July 27, 2021
Our environment is changing rapidly as a consequence of the climate crisis, and the loss of biodiversity is becoming more of a problem. Conservationist need to accurately identifying plants and animals in order to have the best possible chance to protect them. They also need to understand the environment they live in, and the conditions they can withstand. A plant that is able to survive in hot and dry climates, and needs fire to germinate for example may have a better chance of surviving in our warming climate than one that requires sub zero temperatures for part of the year.
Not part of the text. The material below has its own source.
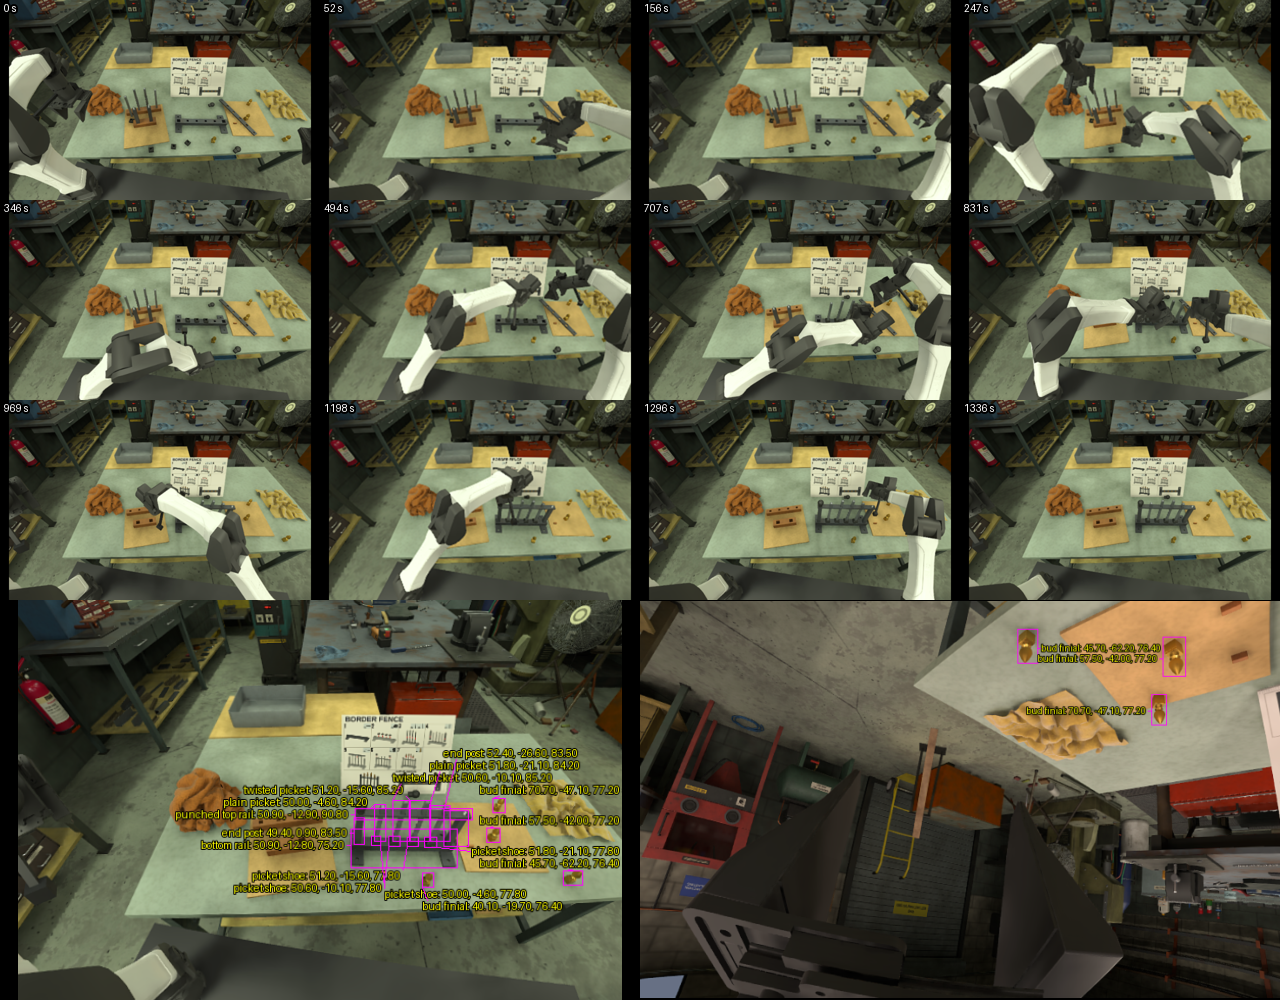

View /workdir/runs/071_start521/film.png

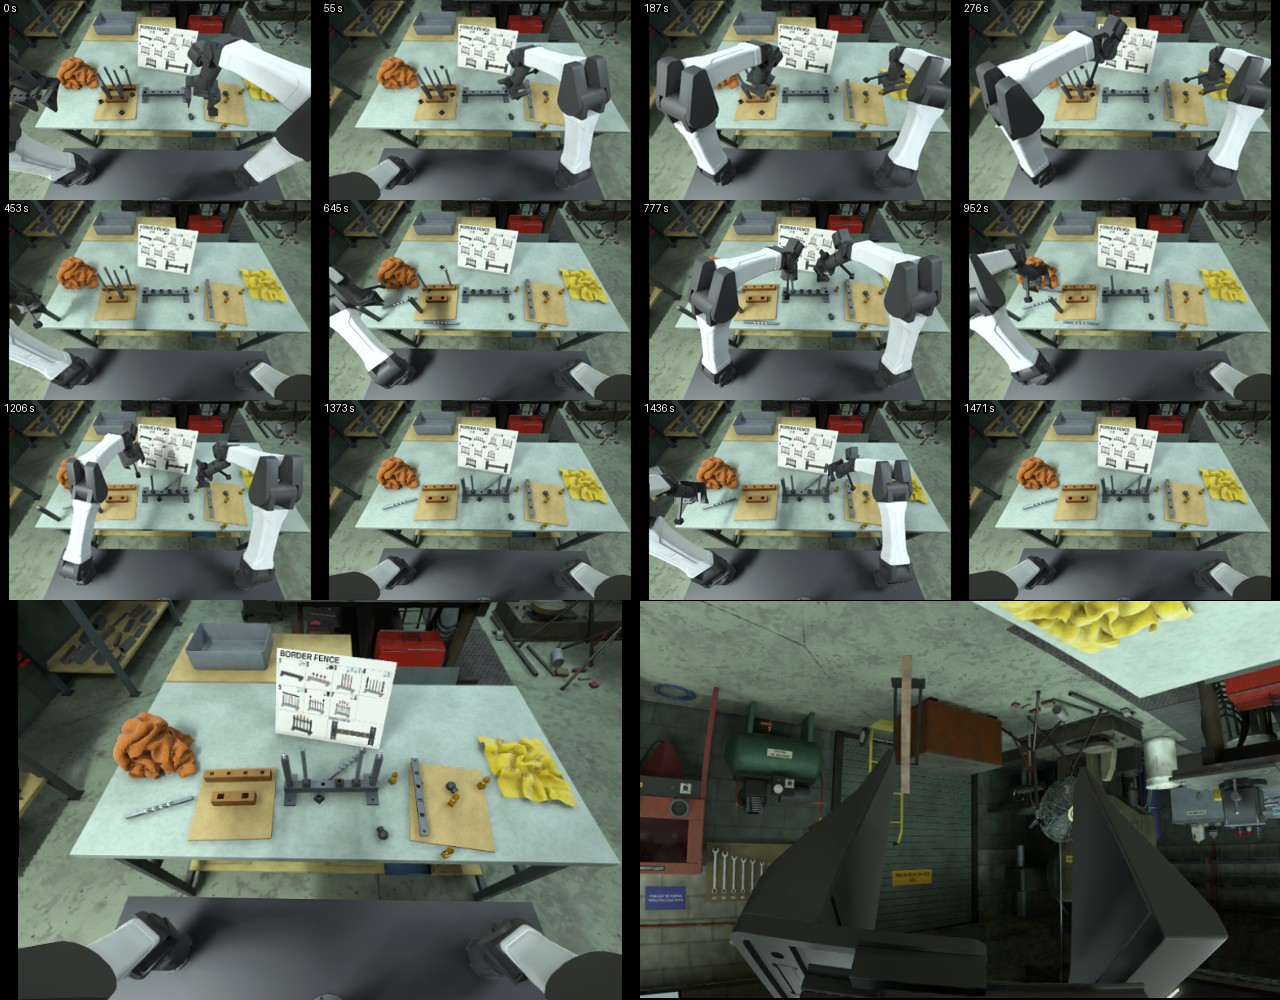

There are many plant species that have not yet been identified or classified, in particular those species living in the tropics. Researchers from the University of Oxford, University of Exeter and the Royal Botanic Gardens have been studying plant life in the Bolivian Andes in order to catalogue any new species. They were able to identify five new species of plants with the help of local collaborators. The plants all belong in the Jacquemontia genus, which are a type of flowering vine sometimes called ‘clustervine’. Some of the newly identified species have only been discovered in one location at this stage.
Plants that grow in only one area are particularly susceptible to habitat destruction and invasive pests, so the researchers are keen to discover if the new species grow in numerous places. As well as learning more about the new species, the researchers also wish to learn more about the habitats where they live, such as rocky outcrops which can be harsh environments for plants to survive in. Learning more about how these new species survive in harsh environments will allow the researchers to discover more about how they can adapt in the face of changes to our climate.